Slag erosion is the most common form of damage to refractory materials during use. Damage to the furnace lining of medium-frequency furnaces, the working lining of ladles, and the furnace lining of cupola furnaces—from the lower part of the furnace body to the hearth—is often caused by this phenomenon. In actual use, approximately 59% of damage is attributed to slag erosion.

Slag resistance refers to the ability of refractory materials to withstand slag erosion and scouring at high temperatures.

When selecting refractory materials, it is advisable to choose those with a chemical composition similar to that of the slag to reduce the intensity of reactions at their interfaces. For example, when smelting high-manganese steel, the furnace lining should consist of alkaline refractories. Alternatively, adjusting the slag composition to align more closely with that of the refractory material is another effective method for improving the refractory’s slag resistance.

(3) The furnace lining material has good thermal shock resistance

Refractory materials are frequently subjected to sudden changes in ambient temperature during use. For example, during the smelting process in a medium-frequency furnace, temperature fluctuations occur during charging, tapping, or other operations; similarly, during the pouring process, the temperature and pressure in the pouring ladle can change abruptly, causing cracks, spalling, or even collapse of the furnace lining and ladle lining. This destructive effect limits the heating and cooling rates of furnace linings, ladle linings, and the furnaces themselves, thereby restricting the intensification of furnace operations. It is one of the primary causes of rapid damage to furnace and ladle linings.

(4) The furnace lining material should have a certain level of high-temperature strength

The high-temperature compressive strength of refractory materials refers to the maximum pressure per unit area that the material can withstand under high-temperature conditions ranging from 1000°C to 2000°C, expressed in N/m².

The compressive strength of refractory materials generally changes significantly as the temperature rises. Starting from room temperature, it initially decreases linearly with increasing temperature. Thereafter, some materials continue to decrease as the temperature rises, while others, once the temperature reaches a certain range, begin to increase with rising temperature, reaching a maximum value at a specific temperature before dropping sharply.

During the smelting process in a medium-frequency furnace, the furnace lining walls are subjected to the impact force of metal charge, the static pressure of molten metal, the forces generated by electromagnetic stirring of the molten metal, and thermal stress caused by temperature differences. Therefore, the selected furnace lining material must possess a certain level of high-temperature compressive strength, resist cracking under the combined action of various forces, and withstand erosion.

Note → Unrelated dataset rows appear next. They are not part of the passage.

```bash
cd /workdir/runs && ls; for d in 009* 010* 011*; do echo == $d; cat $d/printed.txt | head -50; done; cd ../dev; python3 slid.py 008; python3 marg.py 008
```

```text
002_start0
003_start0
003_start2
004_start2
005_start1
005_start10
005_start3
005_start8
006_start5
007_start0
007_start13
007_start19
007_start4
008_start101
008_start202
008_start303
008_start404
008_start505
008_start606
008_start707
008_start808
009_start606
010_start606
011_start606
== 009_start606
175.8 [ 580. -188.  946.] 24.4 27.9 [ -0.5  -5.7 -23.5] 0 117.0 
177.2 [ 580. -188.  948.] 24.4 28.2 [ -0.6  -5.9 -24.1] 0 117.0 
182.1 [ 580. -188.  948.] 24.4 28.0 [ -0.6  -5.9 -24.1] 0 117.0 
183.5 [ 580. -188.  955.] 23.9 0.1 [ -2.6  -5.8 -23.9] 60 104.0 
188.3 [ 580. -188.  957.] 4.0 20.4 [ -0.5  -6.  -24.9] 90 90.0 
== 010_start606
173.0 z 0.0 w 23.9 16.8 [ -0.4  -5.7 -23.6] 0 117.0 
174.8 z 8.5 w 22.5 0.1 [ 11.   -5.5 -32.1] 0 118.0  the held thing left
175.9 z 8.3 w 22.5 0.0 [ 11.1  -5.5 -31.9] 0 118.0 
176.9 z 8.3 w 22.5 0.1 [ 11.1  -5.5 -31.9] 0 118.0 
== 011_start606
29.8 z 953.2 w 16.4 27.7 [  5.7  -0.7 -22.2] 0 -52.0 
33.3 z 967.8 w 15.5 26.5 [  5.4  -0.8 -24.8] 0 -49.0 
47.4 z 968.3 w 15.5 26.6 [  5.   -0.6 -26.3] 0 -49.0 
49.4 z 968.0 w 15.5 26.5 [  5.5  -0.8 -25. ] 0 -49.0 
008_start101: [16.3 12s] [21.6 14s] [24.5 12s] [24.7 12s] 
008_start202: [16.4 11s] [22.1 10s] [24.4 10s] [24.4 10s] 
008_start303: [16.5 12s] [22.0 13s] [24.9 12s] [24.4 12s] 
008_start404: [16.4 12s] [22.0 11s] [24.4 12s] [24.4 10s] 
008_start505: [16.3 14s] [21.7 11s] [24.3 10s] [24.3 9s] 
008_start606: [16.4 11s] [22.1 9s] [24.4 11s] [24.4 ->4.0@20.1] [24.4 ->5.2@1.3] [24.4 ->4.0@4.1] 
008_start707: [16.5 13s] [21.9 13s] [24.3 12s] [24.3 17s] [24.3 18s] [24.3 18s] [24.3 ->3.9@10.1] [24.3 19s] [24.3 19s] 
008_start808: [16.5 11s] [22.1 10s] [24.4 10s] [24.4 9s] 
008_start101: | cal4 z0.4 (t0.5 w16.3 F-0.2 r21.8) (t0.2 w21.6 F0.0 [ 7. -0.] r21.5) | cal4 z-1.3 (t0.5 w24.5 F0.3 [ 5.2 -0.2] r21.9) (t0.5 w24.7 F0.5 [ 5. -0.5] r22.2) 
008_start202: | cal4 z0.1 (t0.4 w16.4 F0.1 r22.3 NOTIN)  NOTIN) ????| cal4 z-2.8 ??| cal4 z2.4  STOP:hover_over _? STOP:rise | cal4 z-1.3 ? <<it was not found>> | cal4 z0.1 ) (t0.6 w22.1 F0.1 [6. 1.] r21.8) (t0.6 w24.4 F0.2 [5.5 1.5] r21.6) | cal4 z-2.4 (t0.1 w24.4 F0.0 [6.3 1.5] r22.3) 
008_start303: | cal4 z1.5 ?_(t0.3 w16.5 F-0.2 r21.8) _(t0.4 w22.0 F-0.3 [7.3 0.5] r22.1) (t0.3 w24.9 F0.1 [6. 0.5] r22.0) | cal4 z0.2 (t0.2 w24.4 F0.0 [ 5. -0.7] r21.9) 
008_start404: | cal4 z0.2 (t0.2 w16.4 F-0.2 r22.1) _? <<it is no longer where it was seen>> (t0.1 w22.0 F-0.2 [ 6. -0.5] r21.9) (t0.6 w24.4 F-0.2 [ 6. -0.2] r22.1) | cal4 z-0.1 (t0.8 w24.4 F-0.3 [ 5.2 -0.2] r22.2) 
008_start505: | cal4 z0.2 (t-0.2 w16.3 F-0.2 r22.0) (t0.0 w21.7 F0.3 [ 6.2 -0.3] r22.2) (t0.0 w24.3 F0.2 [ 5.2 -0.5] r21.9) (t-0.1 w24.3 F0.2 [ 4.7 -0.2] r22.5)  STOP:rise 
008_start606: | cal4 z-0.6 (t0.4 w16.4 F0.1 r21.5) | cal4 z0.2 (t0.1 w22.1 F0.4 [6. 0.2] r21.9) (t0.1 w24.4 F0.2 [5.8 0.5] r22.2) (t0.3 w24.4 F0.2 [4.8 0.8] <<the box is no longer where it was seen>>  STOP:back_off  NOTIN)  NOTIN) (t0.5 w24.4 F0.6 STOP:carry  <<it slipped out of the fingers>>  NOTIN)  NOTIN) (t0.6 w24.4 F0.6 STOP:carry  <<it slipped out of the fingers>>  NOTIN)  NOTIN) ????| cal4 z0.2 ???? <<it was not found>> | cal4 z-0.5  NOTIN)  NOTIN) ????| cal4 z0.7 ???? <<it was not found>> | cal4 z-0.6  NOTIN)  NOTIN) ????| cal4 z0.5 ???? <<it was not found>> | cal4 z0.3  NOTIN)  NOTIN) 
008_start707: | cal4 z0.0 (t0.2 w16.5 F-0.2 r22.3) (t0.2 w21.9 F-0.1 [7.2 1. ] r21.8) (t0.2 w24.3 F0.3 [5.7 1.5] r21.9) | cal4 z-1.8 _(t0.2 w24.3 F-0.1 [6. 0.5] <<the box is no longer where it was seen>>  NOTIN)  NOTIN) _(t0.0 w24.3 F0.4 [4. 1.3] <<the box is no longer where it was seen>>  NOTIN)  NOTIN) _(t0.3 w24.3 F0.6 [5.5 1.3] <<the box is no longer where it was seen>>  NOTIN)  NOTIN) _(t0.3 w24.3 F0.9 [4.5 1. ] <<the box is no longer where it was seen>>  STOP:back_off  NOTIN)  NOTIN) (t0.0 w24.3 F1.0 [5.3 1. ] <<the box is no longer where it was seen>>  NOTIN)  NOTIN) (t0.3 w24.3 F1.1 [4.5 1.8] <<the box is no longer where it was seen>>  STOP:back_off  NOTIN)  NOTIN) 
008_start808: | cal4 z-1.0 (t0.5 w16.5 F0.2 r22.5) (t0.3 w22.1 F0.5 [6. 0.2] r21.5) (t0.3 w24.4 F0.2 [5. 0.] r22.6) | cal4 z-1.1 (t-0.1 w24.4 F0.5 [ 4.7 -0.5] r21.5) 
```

The high-temperature strength of the furnace lining material is directly related to the hardness of the particles comprising the refractory material; the bond strength between particles and the porosity of the refractory matrix also affect its wear resistance. For the same material, wear resistance decreases as temperature increases.

(5) The thermal conductivity of the furnace lining material should be low, and its electrical conductivity should be low

During the smelting process in a medium-frequency furnace, there is a significant temperature difference between the inside and outside of the furnace wall, and approximately 10% to 15% of the heat is lost through the furnace wall. To reduce heat loss and improve thermal efficiency, the furnace lining material must have low thermal conductivity.

The furnace lining material must have low electrical conductivity and must not contain any magnetically inductive substances. In particular, it is absolutely impermissible for metal or highly conductive substances to be trapped within the lining during the lining installation process.